The COVID-19 outbreak has had unprecedented negative socioeconomic effects on the lives of millions of people across the world, particularly among the most disadvantaged and vulnerable.1 Tunisia has had to endure the human and economic costs of the COVID-19 pandemic, and the difficulties brought on by containment measures and restrictions to mobility. The first cases of COVID-19 in Tunisia were reported on March 2, 2020, and as of January 13, 2021, a total of about 165,000 cases and over 5,300 deaths have been recorded by Tunisian authorities. Following the pattern seen in other countries, the virus’s spread slowed between May and July 2020, but cases rose again in the autumn, with peaks in October and November.

The public health emergency during the height of the pandemic and the introduction of lockdown measures led to a 10 percent contraction of the Tunisian economy in the first nine months of 2020, according to the National Institute of Statistics (INS). The World Bank (2020c) projects that the country’s economy will contract by 9.2 percent in 2020.2 The pandemic, the containment measures, and restrictions to mobility have led to (a) steep job losses and drops in incomes, (b) price increases, (c) decline in other income sources, and (d) disruption in the delivery of health and education services.

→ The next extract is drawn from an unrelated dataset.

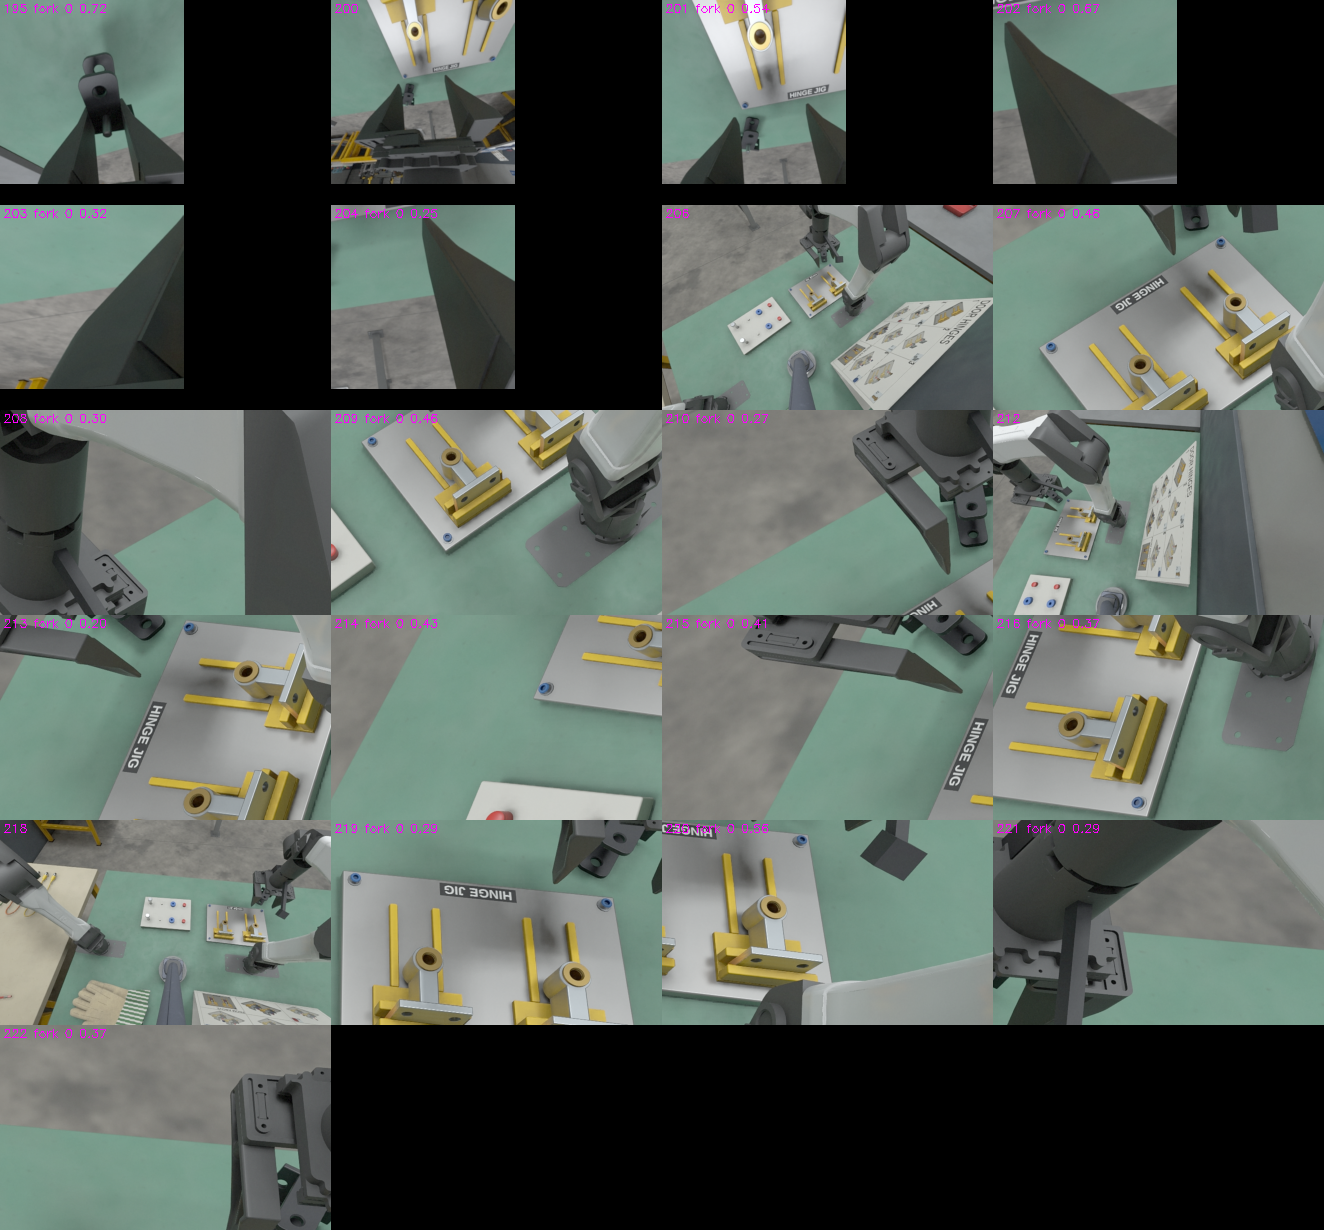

A serious concern is that the combined health and socioeconomic crisis of 2020 could reverse some of the progress Tunisia has made in reducing poverty and raising living standards, with an increase in the vulnerable population falling into poverty. Before COVID-19, the poverty headcount rate in Tunisia declined from 25.4 percent in 2000 to 13.8 percent in 2019, with the pace of poverty reduction fastest between 2010 and 2015. A thorough examination of trends in inequality shows a similar pattern. Particularly from 2005 onward, the Gini index fell from 0.40 in 2000 to 0.37 in 2015, and further to 0.33 in 2019.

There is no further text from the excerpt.